Parecer nº 388/2013
Processo nº 1310/2013
TID XXXXXXXXXX
Sr. Procurador Legislativo Supervisor,
O presente processo foi encaminhado a esta Procuradoria para avaliação jurídica e elaboração de Termo de Aditamento ao Contrato nº 1/2013, celebrado com a empresa XXXXXXXXXX, que tem por objeto a contratação de empresa para fornecimento anual estimado de fardos/caixas de papel higiênico, conforme descrição, condições e quantidades constantes do respectivo termo de referência.
De acordo com a Lei nº 8.666/93, a duração dos contratos relativos à prestação de serviços a serem executados de forma contínua poderão ter a sua duração prorrogada por iguais e sucessivos períodos com vistas à obtenção de preços e condições mais vantajosas para a Administração, limitada a sessenta meses (art. 57, II). A proposta de prorrogação encontra-se dentro desse limite, posto que, se admitida, a duração do contrato será de 24 meses.
No âmbito municipal, a Lei nº 13.278/02 estabeleceu normas especificas em matéria de licitações e contratos, sendo regulamentada pelo Decreto de nº 44.279/03, que dispôs em seu artigo 46:
“Art. 46. Observado o limite de 60 (sessenta) meses, os contratos de prestação de serviços continuados, mantidas as mesmas condições avençadas, poderão ser prorrogados por prazos iguais ou inferiores ao originalmente pactuado, desde que:
I- o contratado haja cumprido satisfatoriamente suas obrigações;
II- pesquisa prévia revele que os preços são compatíveis com os de mercado..”.
No caso em exame, de acordo com as informações processadas, há necessidade na prorrogação do fornecimento e o contratado vem cumprindo satisfatoriamente suas obrigações. Todavia, a quantidade anual estimada poderia ser reduzida de 2100 fardos/caixas para 1600 fardos/caixas do material, conforme propõe a unidade requisitante observando os relatórios de requisições do período (fls. 22).

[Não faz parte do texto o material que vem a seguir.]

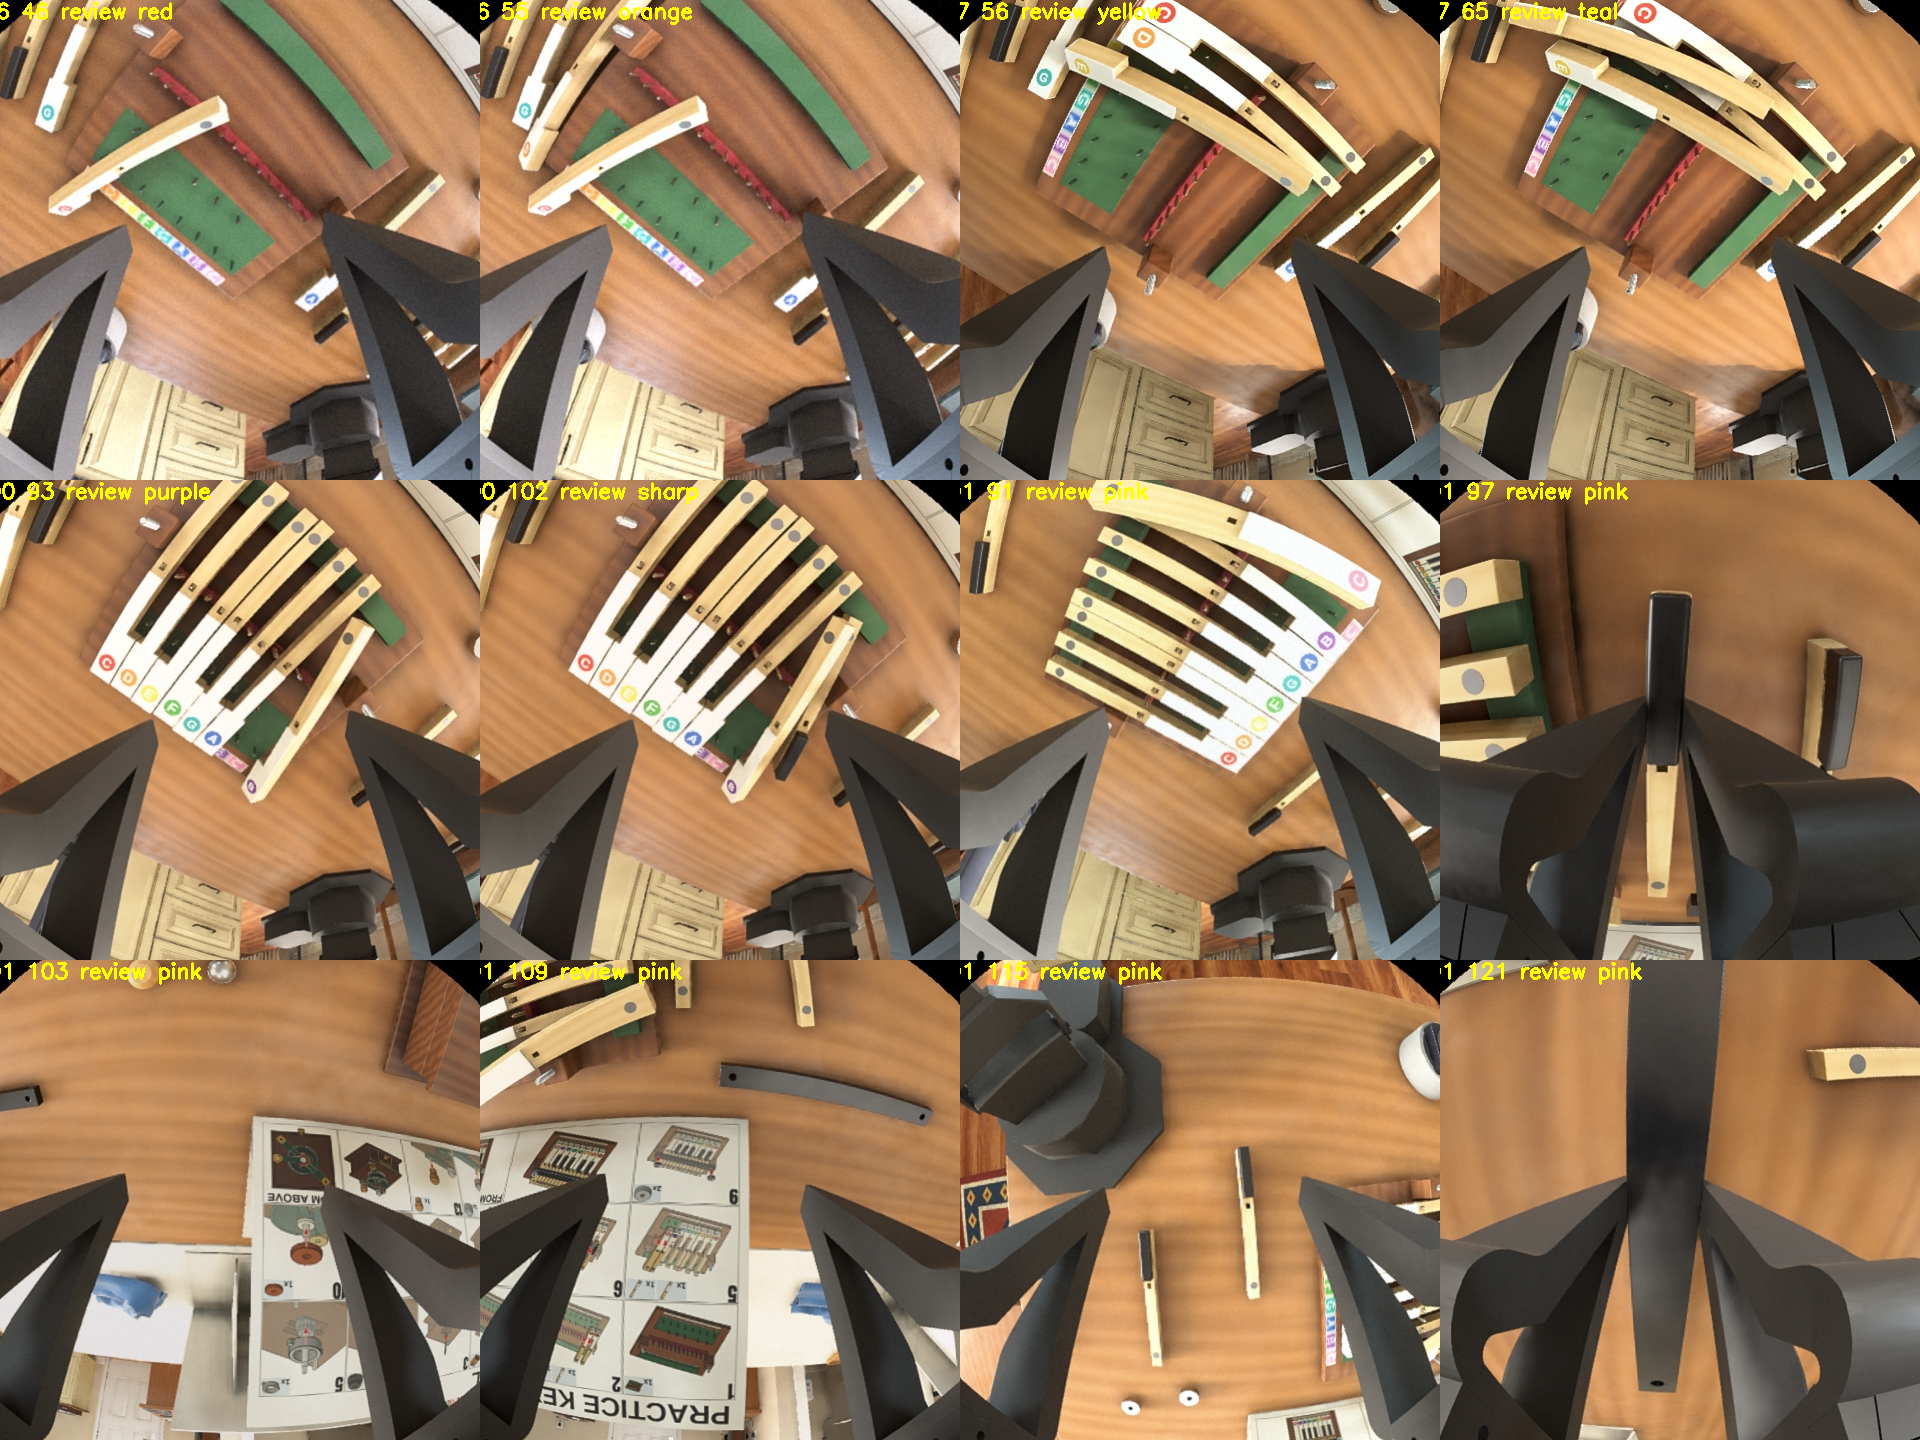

A lei nº 8.666/93 prevê no art. 65 § 1º que o contratado fica obrigado a aceitar, nas mesmas condições contratuais, os acréscimos ou supressões que se fizerem nas compras até o limite de 25% do valor inicial atualizado do contrato. A supressão cogitada pela unidade requisitante encontra-se dentro desse limite, razão pela qual não há óbice legal à mesma.
As condições de preço propostas pela Contratada na atual renovação são inferiores à média encontrada em pesquisa de mercado, embora se encontre acima do reajuste com base no índice IPC/Fipe (fls. 62/63). De acordo com a cláusula 8.1 do contrato original, decorrido 1(um) ano da vigência do ajuste e na hipótese de prorrogação contratual, os preços poderão ser reajustados por índice de preços geral ou setorial, conjugado à prévia pesquisa de mercado entre, pelo menos, três fornecedores. Se a média de mercado encontrada for superior ao rejuste de preço proposto pela CONTRATADA, este prevalecerá para efeito de reajuste. Na hipótese de o preço reajustado ser superior, prevalecerá o valor da média de mercado. Assim, penso ser admissível a proposta de reajuste proposta pela Contratada, pois é inferior à média encontrada em pesquisa que alcançou outros 5 fornecedores, de acordo com a informação de fls. 62.
Isto posto, não há óbice jurídico à prorrogação de que se cogita, nos moldes solicitados e nos termos contratuais. Os autos seguem instruídos com a declaração de que a Contratada nada deve ao município (fls 34) e CND atualizada (fls. 31). Tomo também a iniciativa de anexar a Certidão de Regularidade do FGTS atualizada. O signatário foi indicado pela empresa.
Cumpre observar que ainda não foi realizada a reserva de recursos por dizer respeito à prorrogação que inicia sua vigência apenas a partir de 15 de janeiro de 2014 – aguardando-se, pois, a aprovação do orçamento para esse exercício. Todavia, tal providência há de ser oportunamente tomada, a teor do art. 7º § 2º da Lei nº 8.666/93, segundo o qual exige-se a previsão de recursos orçamentários que assegurem o pagamento de obrigações pelo órgão de que se trate.
Elaborei, pois, minuta de termo de aditamento, que submeto à criteriosa avaliação superior. São Paulo, 6 de dezembro de 2013.